Издали бросались в глаза поднимающиеся в небо леса над Курой: на месте бывших палат Русудан возводились новые, еще более пышные палаты. Бесчисленные вереницы арб со всех сторон тянулись к месту стройки. Они везли известь, камень, доски. На лесах и вокруг лесов был настоящий муравейник. Каменщики, плотники, подносчики камней трудились там.
На узенькой улочке внимание Торели привлек отсвет огня из гончарной мастерской. Что-то потянуло заглянуть и в саму мастерскую. В глубине полутемного помещения топилась печь, обжигались горшки, кувшины и миски. Недалеко от порога сидел на чем-то низком по-прежнему заросший бородой слепой Ваче. Он бренчал на чонгури и низким голосом про себя напевал какую-то песню.
Торели тотчас спешился, зашел в мастерскую, обнял и расцеловал своего несчастного друга. Ваче отложил чонгури, подвинулся, давая место Торели. Поэт присел рядом со слепцом на обрубке бревна.
– Ну как ты, что делаешь, зачем забрел в мастерскую?
– Копчу небо. Ни один живой человек не может жить без работы. Вот я и устроил себе эту маленькую мастерскую, леплю посуду, обжигаю. Глаз у меня нет. Но во время работы я руками вижу лучше, чем зрячий. Теперь это уже не пальцы живописца, а пальцы гончара.
Ваче вытянул руки и поразительно быстро заиграл пальцами, точно крутился в это время гончарный круг и под пальцами была мягкая глина, а не пустое место.
– Цаго, – крикнул Ваче в глубину мастерской, – Цаго, покажи гостю, какие кувшины и пиалы научился я делать.

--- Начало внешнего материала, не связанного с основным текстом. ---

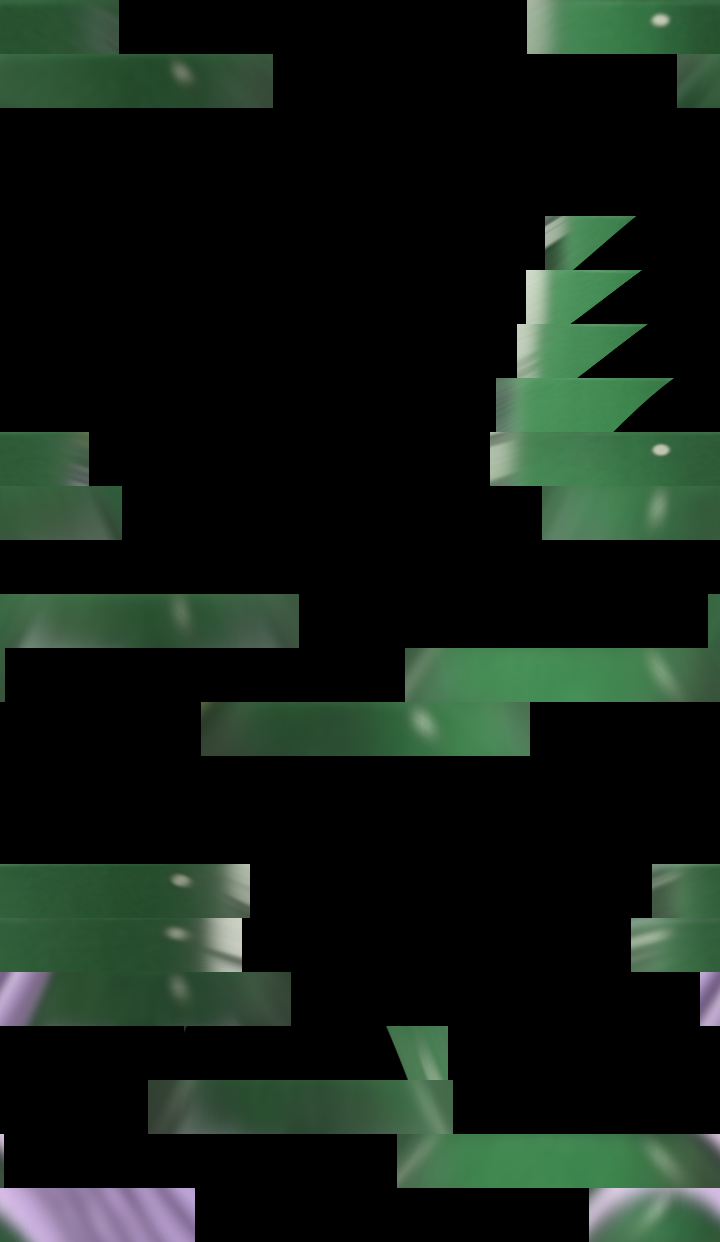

Услышав имя Цаго, Торели смутился. Ваче, должно быть, догадался о смущении гостя. Он опустил голову и негромко, как бы извиняясь, сказал:
– Мою дочку зовут Цаго. Она всего лишь на два года моложе твоего Шалвы.
У полок с готовой посудой появилась девочка. Она снимала на выбор пиалы, кувшины, суры и азарпеши. Торели с восторгом разглядывал изящные изделия слепого. Исполненные в форме разных зверей суры и чинчилы, украшенные строгим, но красивым орнаментом пиалы были действительно редкими образцами искусства.
– Прекрасно, изумительно, великолепно! – то и дело восклицал Торели. – Ты молодец, Ваче. Дар первейшего художника Грузии не пропал и здесь.
– Тебе и правда понравилось? – обрадовался Ваче как ребенок, больше чем тогда, когда видные сановники хвалили его живопись во дворце Русудан. – Тогда возьми себе на память лучшее, что здесь есть. Цаго, отложи гостю павлинью суру и чинчилу в виде маленькой лани. Остальное пусть гость выберет сам на свой вкус.
Торели начал отнекиваться, но, видя, что подарков не избежать, отобрал некоторые вещи, отложил их в сторону, а сам снова сел рядом с Ваче.
– Бренчишь на чонгури?
– А что делать, Турман. Под чонгури лучше поется. А без песни, как и без работы, я не могу. Много горечи на душе. Отвожу душу песней, подбираю музыку к разным стихам.